Um movimento grevista será iniciado por trabalhadores da Energisa em Mato Grosso do Sul a partir de segunda-feira (2), embora apenas um quarto do efetivo de 689 funcionários fique parado, garantindo que serviços essenciais à população continuem funcionando. A decisão foi tomada após assembleia do Sinergia MS (Sindicato dos Trabalhadores na Indústria e Comércio de Energia em MS), na qual os trabalhadores rejeitaram a última proposta da empresa e aprovaram o movimento, reivindicando 3% de ganho real.
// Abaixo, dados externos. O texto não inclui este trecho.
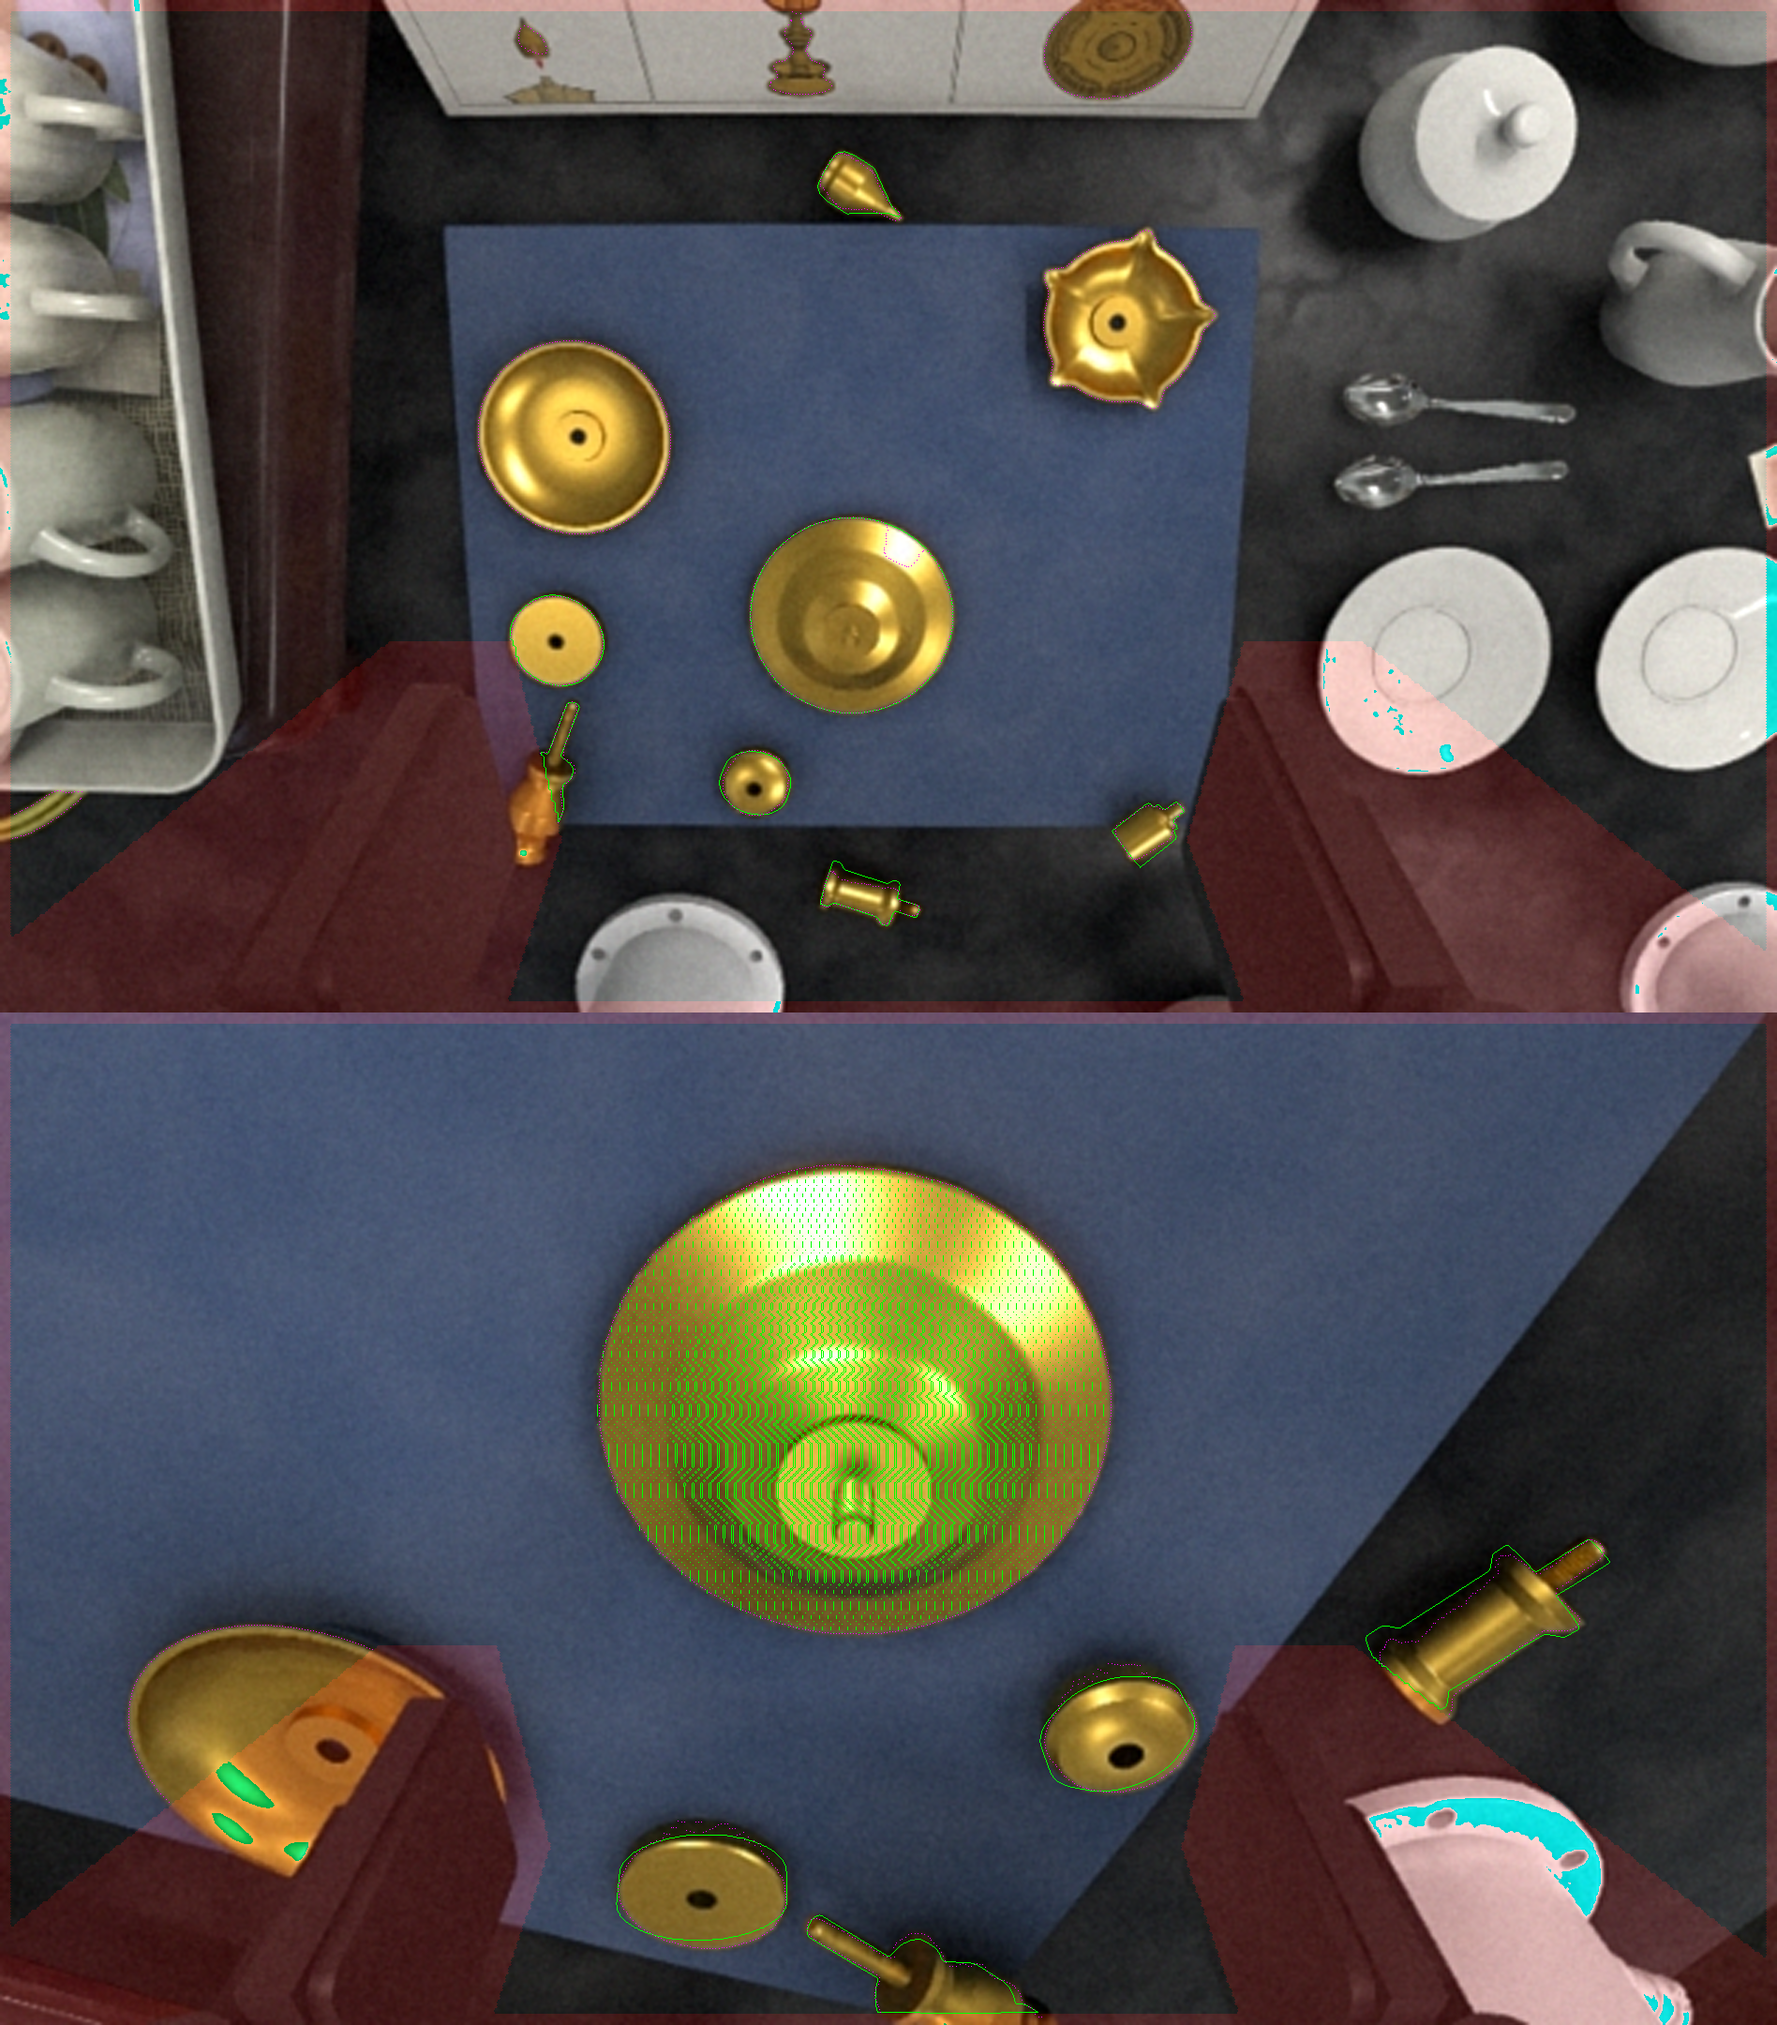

De acordo com o sindicato, 51% dos participantes reprovaram a proposta da concessionária, 48% a aprovaram e 1% se absteve. Já sobre a deflagração da greve, 62% votaram a favor, 26% contra e 12% se abstiveram. A paralisação não tem prazo definido para terminar, mas seguirá em conformidade com a legislação e mantendo atendimento emergencial à população.

Na sexta-feira (27), representantes da Energisa e do sindicato se reuniram em audiência de conciliação no Tribunal Regional do Trabalho (TRT) da 24ª Região, presidida pelo desembargador Tomás Bawden de Castro Silva. A proposta apresentada incluía reajuste de 5% para auxílios alimentação e refeição, crédito extraordinário de final de ano, reajuste de 5% para o piso salarial, e manutenção das cláusulas econômicas com 4,49% de reajuste retroativo a 1º de novembro de 2025. A compensação de horas extras superiores a duas horas de intervalo intrajornada também foi prevista. Apesar do reconhecimento do direito de greve pelo TRT, não houve acordo entre as partes.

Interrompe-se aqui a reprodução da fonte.